By Bree Brouwer
This past weekend at RTX, the annual gaming and internet convention held by Rooster Teeth Productions in Austin, Texas, the online video company announced its expansion into game development by unveiling the in-house produced “RWBY” video game.
Based on Rooster Teeth’s anime web series, which won the IAWTV award for Best Animated Series, the multi-player, team-based game will bring players into the world of “RWBY” and allow them to fight opponents as the show’s characters Ruby, Weiss, Blake, and Yang.
Currently titled “RWBY — Grim Eclipse,” the game spawned from the mind of 19-year-old Rooster Teeth community member Jordan Scott, who coded the game over five months and then showed the trailer to fellow members. Once Monty Oum, director of animation at Rooster Teeth, became aware of Scott’s work, he quickly hired the prodigy to work on making the full game.
“I’d get at least, like, 10 tweets a day saying, ‘Hey, Monty, have you seen this video?’” Oum says. “I sent a company-wide email: no one talk about this because we are going to hire this kid.”
Oum had a Skype conversation with Scott and asked him how he made the game, discovering the developer had a good head on his shoulders because he hadn’t revealed any of his product until it was ready.
“If you had to sit there and make something really cool and get really excited about it for five months, you get this itch to put a little bit out there,” the “RWBY” creator says. “That starts defeating the end project.”
“Much like when I was making ‘Haloid,’ I sat quiet for four months and made it. I sat quiet for five months and made ‘Dead Fantasy,’ and let the finished product speak for itself. I like that about [the ‘RWBY’ game]. It showed he had a good understanding of the production side of things, and so that was the first good sign that he was a very good fit for this production.”
Though RTX attendees were able to demo a beta of the game on the exhibition floor, no release date for the final version has been announced.
In addition to the upcoming video game, the “RWBY” brand is gaining even more traction worldwide.
“Warner Brothers Japan, who are in charge of so many anime titles in the East, want to take ‘RWBY’ and dub it in Japanese, sell it, and use it in titles,” says Oum. “This means that we’ll have connections with Japanese game companies, Japanese animation companies. This might result in original ‘RWBY’ animations done by Japanese animators, just for the sake of expanding the universe and giving a little bit of storytelling.”
Oum believes this is the perfect way to start exploring more areas of the “RWBY “ world that Rooster Teeth may not have had the chance to do before. “I’ve said in the past, ‘What if we did a season of ‘RWBY’ where we just animated it in like, 10 different animation cells just for fun?’ Well, that’ll happen without me having to lift a finger because there are so many people who have just identified with this and said, ‘This could be so many things beyond what it actually is.’”

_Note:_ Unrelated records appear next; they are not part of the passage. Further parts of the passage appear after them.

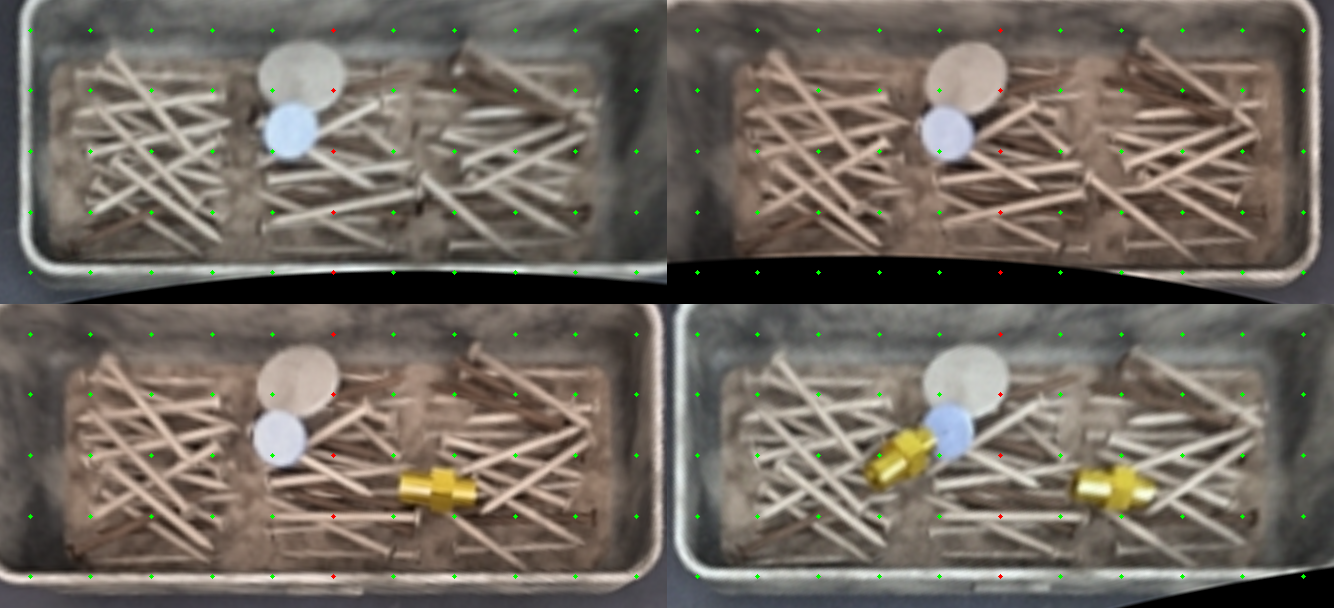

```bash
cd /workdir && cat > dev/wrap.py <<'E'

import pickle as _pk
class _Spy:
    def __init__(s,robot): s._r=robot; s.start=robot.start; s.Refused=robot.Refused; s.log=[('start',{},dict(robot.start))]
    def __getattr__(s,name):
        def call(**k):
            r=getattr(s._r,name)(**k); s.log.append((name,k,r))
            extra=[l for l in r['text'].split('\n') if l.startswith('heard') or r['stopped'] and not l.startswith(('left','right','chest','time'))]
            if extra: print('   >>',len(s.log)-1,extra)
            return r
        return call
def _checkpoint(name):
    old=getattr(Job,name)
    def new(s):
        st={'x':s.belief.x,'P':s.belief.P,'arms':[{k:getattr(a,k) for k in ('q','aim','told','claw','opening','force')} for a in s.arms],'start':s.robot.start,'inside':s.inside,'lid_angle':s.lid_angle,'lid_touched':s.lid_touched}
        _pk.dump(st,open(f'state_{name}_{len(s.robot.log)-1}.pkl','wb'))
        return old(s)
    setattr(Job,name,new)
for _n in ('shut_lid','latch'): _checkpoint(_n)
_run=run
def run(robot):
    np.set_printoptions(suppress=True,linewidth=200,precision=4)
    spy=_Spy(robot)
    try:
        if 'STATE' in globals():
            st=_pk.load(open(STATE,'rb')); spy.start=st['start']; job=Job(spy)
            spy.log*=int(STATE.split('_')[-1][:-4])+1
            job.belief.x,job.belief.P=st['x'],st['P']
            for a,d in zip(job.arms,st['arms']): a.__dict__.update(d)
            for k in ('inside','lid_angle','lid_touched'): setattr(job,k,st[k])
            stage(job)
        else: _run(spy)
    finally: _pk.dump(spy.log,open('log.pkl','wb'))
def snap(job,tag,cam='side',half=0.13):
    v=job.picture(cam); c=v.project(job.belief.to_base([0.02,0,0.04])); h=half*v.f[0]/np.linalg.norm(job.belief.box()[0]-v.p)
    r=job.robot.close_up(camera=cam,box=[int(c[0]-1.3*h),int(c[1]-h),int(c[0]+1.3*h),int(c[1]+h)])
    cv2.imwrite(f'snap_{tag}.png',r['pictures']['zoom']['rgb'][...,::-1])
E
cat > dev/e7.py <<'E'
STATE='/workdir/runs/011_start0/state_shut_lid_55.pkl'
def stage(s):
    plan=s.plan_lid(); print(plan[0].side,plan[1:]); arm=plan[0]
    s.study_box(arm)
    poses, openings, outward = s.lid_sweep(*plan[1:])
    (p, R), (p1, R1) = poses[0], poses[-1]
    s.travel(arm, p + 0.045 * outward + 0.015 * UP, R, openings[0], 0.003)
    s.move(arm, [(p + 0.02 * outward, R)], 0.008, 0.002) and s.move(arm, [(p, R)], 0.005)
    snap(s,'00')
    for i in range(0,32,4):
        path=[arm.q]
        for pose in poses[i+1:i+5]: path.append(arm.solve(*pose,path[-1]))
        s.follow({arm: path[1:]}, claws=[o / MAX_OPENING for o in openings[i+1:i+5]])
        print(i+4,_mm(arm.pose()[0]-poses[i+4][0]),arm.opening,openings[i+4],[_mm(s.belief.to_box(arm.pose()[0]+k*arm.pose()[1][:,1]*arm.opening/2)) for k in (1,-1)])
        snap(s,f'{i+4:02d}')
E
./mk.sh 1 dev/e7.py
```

Though Oum says the “RWBY” game is “a dream come true,” he’s excited to see where the brand goes, and rightly so. At the show’s panel at RTX, Rooster Teeth revealed new merchandise in the form of “RWBY” character plushies and a poster of the four voice actresses in evening gowns matching their character’s color. Additionally, Oum says he’s been in talks with some toy companies about producing action figures.
“I always underestimate how exponential the internet is,” says Oum. “[‘RWBY’] just got really big really fast, bigger and faster than I thought it would be.”
“I knew that ‘RWBY’ would resonate with people, because the mantra of our company is we make stuff we like because our fans are like us. We’re laying down tracks as the train’s barreling down on us.”